Don't start right with debunking myths; always begin with an affirming statement ("that must be scary" or "I know there is a lot of information out there; you must be overwhelmed trying to sort through everything!") before pivoting to correcting misinformation.

Keeping your tone positive in nature is also very helpful. You don't have to be shooting rainbows from your mouth/keyboard, but positive statements help build trust and make people more receptive.

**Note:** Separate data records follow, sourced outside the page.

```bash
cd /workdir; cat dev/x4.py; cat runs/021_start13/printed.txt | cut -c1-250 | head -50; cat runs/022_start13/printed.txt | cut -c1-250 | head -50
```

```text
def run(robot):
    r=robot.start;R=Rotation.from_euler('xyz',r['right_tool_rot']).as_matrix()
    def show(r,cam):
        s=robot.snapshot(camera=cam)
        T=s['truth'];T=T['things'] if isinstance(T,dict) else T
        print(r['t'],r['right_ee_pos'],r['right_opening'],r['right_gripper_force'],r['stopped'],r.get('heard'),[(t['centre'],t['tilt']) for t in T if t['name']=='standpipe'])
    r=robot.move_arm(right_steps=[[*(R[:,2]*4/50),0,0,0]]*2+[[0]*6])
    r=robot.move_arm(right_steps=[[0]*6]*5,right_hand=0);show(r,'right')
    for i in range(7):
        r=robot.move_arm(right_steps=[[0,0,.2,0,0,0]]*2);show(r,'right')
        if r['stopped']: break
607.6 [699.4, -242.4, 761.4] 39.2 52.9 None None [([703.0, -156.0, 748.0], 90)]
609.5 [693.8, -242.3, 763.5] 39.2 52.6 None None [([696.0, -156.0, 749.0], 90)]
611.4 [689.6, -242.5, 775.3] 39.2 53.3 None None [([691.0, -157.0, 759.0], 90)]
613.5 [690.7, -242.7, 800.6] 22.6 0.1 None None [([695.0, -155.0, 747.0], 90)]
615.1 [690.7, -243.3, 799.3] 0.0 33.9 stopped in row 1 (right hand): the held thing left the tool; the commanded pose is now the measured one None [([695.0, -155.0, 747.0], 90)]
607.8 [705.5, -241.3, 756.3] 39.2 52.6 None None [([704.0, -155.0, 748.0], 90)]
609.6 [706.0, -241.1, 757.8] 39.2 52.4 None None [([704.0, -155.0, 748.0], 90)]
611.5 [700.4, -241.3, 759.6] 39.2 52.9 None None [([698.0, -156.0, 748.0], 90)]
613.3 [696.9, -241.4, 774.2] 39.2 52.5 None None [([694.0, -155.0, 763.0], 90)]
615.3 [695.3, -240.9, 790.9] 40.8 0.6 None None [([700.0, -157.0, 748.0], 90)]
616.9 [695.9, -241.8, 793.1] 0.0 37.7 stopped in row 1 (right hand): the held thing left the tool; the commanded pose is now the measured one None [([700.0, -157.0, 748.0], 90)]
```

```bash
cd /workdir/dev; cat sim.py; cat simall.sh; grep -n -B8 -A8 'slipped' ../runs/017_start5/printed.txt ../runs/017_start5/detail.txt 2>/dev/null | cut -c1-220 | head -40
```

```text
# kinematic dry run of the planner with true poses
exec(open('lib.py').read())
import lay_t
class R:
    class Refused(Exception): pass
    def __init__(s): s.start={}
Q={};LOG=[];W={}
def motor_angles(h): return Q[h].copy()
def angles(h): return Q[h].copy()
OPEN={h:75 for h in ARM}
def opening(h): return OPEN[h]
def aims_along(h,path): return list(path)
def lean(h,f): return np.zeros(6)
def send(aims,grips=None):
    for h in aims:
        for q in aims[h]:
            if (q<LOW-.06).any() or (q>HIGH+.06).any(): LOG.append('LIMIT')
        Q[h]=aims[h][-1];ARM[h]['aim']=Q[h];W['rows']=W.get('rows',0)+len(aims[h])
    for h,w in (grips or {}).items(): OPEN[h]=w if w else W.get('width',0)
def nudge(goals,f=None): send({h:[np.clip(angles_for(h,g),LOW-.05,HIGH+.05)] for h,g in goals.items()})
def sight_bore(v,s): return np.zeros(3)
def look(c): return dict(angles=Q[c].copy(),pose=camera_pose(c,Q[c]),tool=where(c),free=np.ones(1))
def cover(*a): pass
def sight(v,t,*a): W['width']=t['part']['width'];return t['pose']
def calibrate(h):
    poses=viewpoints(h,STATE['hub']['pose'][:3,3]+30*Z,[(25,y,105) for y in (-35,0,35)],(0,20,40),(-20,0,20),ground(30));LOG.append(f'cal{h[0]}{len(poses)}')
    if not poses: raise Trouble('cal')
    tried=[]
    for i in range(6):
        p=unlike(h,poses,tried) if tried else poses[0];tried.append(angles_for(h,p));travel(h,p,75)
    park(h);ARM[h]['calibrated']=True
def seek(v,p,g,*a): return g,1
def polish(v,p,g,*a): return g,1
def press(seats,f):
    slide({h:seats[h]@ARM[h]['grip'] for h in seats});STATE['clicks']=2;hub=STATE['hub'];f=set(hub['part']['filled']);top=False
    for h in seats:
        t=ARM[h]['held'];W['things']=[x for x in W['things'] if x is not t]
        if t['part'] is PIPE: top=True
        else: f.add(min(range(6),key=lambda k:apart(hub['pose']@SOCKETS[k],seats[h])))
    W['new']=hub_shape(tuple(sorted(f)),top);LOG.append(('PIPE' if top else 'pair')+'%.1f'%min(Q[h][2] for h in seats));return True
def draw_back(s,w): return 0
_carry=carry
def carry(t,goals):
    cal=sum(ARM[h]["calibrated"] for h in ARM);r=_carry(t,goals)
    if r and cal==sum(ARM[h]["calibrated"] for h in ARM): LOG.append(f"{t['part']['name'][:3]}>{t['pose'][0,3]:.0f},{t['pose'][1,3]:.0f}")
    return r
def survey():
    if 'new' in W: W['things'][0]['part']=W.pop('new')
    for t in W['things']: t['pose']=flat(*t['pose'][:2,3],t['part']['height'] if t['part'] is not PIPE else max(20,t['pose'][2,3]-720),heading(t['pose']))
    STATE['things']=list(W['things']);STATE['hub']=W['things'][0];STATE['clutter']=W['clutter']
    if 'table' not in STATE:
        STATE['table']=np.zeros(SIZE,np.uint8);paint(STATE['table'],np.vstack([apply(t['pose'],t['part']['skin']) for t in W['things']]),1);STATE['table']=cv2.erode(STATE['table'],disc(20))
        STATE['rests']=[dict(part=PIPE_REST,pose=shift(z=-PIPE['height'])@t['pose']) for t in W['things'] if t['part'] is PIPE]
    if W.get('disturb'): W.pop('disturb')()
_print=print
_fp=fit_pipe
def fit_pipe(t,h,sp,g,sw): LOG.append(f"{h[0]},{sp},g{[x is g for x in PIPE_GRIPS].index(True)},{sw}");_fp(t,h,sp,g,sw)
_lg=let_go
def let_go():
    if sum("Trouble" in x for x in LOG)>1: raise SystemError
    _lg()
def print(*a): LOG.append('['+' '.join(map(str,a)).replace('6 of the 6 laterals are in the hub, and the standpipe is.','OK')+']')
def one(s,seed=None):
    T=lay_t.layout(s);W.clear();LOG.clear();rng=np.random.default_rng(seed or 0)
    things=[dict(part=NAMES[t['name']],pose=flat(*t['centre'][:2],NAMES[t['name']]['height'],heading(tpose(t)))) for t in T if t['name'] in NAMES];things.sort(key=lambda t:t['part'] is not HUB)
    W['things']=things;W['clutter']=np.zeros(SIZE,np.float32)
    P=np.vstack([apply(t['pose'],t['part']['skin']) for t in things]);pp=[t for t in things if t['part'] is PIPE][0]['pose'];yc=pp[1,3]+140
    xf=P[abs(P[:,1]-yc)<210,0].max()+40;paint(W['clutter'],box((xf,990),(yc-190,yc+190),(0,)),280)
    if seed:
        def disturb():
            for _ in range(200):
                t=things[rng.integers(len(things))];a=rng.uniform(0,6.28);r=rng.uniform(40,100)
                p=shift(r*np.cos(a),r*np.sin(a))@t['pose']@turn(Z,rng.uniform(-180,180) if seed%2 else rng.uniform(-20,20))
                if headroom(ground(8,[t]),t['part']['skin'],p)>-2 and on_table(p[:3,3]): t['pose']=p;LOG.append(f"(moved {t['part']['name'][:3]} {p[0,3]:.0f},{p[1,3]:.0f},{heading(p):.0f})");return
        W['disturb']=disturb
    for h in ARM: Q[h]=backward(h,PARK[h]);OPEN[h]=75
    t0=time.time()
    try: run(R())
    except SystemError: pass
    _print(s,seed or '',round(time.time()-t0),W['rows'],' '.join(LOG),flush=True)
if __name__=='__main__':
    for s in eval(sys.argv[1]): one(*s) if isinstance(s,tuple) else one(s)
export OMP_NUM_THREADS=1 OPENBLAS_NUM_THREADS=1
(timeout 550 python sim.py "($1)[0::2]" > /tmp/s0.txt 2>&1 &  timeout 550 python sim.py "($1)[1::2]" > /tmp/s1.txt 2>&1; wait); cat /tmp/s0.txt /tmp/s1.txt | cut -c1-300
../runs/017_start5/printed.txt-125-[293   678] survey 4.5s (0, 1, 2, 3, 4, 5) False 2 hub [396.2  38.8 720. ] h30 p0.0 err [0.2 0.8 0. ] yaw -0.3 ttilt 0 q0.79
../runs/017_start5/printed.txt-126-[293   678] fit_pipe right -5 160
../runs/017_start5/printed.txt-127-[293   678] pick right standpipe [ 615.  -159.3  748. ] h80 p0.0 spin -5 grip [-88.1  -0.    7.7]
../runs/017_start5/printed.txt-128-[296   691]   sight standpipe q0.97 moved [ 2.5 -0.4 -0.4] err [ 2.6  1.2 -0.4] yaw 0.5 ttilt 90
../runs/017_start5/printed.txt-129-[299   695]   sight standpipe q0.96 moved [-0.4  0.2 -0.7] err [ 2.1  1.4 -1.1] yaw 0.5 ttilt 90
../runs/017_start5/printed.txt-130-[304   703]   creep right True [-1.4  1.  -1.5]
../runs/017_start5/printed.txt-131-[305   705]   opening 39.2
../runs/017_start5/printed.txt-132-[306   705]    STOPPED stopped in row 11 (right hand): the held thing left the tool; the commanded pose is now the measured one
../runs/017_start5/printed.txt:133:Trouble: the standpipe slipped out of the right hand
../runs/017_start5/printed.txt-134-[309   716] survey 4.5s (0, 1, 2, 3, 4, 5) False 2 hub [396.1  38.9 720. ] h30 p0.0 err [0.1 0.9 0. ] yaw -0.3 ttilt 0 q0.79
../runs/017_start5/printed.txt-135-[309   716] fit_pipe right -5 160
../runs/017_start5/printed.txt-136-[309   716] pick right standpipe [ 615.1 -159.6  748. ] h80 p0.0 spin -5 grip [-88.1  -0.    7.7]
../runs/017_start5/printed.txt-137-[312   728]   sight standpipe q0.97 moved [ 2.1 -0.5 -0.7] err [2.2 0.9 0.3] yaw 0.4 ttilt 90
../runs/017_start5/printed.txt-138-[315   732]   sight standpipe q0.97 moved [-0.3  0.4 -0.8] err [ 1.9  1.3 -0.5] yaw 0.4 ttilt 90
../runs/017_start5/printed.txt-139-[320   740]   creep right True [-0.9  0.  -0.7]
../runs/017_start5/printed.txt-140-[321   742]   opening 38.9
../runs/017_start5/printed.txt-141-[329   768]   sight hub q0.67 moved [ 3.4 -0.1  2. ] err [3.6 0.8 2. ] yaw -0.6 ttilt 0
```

Remember that debunking myths is only one part of what you are seeking to do here. If the person you are talking to starts to feel like you only want to hear their thoughts so you can correct them, they will stop sharing them. No one likes to talk with someone who only wants to be right, even if they ARE right!

Unfortunately, these steps may not work. Sometimes, despite your best efforts, the person won't be receptive. That's okay. Simply tell them again that you are here if they have questions, and you wish for the best for them and their children. Let them come to you if they change their mind.

And please remember, above all else: while these are important conversations, you are never obligated to accept verbal abuse. You have a right to have your boundaries respected just as much as they do. If the person you are talking to name-calls, uses bigoted language, mocks you, wishes bad things on you, etc, it is okay to walk away. Maybe they'll be ready to hear it one day, maybe not, but you don't need to set yourself on fire to keep anyone warm here.

I hope that this guide helps you if you are interested in discussing vaccine hesitancy and refusal! Please let me know if you need anything clarified.